Tuesday, October 20, 2009
[...] It is one thing to accept something intellectually, but to accept the same thing emotionally is an entirely different matter. The one need that psychiatry cannot fill is man's inherent need for emotionalizing through dogma. Man needs ceremony and ritual, fantasy and enchantment. Psychiatry, despite all the good it has done, has robbed man of wonder and fantasy which religion, in the past, has provided. [1]LaVey's statement holds just as true today as it did in 1969. Indeed, it would seem that not merely psychiatry, but many other organized segments of society have stepped in to fill what John Goldhammer refers to as "the God hole"[2]. Atheists are quick to proffer substitutes like Secular Humanism, political leftists espouse Marxist idealogy, and progressives of all stripes push their agendas in their respective areas of interest. The right is likewise scrambling to fill the void, generally by adapting archaic religious traditions to comport with contemporary social perspectives, or by substituting religion with nationalism, neoconservatism or other ideologies which fulfill the same need for an authoritarian "lord" or divine mission.

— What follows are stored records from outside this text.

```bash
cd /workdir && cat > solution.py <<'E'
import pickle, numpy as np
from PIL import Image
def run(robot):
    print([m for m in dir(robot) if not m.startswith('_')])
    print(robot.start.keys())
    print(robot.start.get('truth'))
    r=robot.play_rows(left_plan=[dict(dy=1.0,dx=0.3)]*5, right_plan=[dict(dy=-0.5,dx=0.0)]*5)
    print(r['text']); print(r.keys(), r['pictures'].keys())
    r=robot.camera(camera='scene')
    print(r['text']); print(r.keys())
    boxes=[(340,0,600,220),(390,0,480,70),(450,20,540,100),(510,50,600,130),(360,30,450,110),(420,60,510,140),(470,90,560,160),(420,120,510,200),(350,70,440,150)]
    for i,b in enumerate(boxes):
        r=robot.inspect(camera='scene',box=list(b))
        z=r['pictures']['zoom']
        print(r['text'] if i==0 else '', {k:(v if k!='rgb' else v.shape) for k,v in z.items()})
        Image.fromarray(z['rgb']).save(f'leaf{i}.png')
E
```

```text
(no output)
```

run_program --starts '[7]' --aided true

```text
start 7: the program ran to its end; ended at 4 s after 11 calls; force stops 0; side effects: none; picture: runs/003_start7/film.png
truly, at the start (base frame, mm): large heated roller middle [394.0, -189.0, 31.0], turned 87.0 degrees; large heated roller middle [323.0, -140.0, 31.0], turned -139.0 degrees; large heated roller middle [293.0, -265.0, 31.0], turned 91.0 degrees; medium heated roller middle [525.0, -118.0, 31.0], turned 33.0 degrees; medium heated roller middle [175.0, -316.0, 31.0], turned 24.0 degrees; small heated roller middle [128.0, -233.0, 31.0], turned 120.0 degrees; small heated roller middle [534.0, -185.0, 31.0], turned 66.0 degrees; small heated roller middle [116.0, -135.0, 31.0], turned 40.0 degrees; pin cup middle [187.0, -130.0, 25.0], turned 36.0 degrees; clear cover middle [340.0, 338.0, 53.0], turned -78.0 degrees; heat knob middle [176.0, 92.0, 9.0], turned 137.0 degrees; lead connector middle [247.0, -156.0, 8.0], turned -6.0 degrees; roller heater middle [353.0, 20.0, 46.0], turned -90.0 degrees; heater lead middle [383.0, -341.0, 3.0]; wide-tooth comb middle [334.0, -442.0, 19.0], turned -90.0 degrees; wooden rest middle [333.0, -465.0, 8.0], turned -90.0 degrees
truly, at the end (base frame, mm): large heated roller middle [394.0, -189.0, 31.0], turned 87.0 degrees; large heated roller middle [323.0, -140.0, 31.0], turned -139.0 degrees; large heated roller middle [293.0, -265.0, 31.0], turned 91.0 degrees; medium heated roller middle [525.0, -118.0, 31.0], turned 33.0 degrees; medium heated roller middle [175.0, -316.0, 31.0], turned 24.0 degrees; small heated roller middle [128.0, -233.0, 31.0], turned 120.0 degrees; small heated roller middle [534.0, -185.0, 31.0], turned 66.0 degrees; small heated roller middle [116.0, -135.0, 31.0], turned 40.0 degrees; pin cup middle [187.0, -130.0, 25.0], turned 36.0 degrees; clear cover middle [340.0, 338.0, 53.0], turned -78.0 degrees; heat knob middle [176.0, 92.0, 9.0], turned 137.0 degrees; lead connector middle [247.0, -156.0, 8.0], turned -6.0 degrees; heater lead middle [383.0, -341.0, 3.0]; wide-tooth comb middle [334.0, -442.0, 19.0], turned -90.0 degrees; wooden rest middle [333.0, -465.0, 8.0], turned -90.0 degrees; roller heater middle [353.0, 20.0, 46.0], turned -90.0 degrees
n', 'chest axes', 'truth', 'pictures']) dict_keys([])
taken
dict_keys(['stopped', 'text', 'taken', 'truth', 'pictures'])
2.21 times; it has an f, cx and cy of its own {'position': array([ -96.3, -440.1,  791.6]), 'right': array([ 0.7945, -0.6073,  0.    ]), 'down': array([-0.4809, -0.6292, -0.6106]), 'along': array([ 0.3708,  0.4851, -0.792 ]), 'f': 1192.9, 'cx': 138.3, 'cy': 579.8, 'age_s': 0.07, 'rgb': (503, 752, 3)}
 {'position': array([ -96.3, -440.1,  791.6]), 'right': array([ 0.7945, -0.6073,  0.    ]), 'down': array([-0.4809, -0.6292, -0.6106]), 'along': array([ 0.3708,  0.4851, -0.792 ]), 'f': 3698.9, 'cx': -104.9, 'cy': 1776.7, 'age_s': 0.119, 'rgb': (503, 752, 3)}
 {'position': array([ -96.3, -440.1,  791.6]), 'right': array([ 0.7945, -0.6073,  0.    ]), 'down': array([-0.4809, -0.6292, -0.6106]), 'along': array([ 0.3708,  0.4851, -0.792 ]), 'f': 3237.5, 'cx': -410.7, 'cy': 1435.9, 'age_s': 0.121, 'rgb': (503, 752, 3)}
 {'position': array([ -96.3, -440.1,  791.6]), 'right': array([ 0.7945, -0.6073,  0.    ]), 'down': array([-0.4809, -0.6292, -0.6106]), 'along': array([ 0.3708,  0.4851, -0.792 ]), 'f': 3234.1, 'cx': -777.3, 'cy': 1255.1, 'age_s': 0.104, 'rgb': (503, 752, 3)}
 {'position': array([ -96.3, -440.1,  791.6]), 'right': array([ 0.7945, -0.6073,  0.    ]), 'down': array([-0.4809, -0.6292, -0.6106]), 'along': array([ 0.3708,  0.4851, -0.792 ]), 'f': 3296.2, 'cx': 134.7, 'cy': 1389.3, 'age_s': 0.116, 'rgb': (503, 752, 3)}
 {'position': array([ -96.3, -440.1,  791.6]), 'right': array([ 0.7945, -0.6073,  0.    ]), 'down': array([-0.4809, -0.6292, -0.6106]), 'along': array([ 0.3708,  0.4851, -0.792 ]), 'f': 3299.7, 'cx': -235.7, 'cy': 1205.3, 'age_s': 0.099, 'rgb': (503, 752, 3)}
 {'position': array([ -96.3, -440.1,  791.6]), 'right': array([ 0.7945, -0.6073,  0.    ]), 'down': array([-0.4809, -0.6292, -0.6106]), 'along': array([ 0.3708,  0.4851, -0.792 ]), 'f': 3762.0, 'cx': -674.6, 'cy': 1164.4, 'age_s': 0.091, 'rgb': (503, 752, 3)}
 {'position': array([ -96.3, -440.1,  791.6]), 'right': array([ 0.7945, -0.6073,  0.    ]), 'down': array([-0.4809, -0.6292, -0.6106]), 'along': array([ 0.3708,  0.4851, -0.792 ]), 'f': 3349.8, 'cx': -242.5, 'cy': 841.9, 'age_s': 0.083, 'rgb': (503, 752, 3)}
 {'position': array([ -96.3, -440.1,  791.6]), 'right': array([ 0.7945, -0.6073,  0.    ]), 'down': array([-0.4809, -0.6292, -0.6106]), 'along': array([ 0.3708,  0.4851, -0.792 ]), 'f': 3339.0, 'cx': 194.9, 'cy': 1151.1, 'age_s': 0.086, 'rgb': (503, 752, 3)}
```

That human herdist instinct which accompanies religion in the form of proselytism has managed to adapt well to societal surrogates, particularly where any call for reform-at-large is concerned. Consider mandatory public education: Children are indoctrinated in an obedience culture and taught political correctness, often sprinkled liberally with tailored versions of "proper" morality and ethics. The whole educational system itself is an extension of the progressive movement, which serves as an engineering tool in the larger attempt to create an homogeneous, egalitarian democracy. As Kuehnelt-Leddin notes:
We must not forget that the extinction of illiteracy remains one of the capital tasks of the democratists, because they feel the need of a public which masters the three "R's" and is therefore able to mark the right name on the election papers; to read cheap novels and pulp magazines, leaflets, pamphlets, and advertisements; the need of a public which solves crossword puzzles, understands warning signs on the road and in the factories, and swallows "enlightening" writings without possessing the faculties to analyze them critically.[3]As the influence of Abrahamic religion declines in the West, we are witnessing a much greater emphasis on "faith in humanity." The momentum of the enlightenment has provided a crescendo of knowledge and technological progress, while sacrificing a sense of purpose or meaning. The role once served by the church (however dubious) is now assumed by institutions with their own agendas.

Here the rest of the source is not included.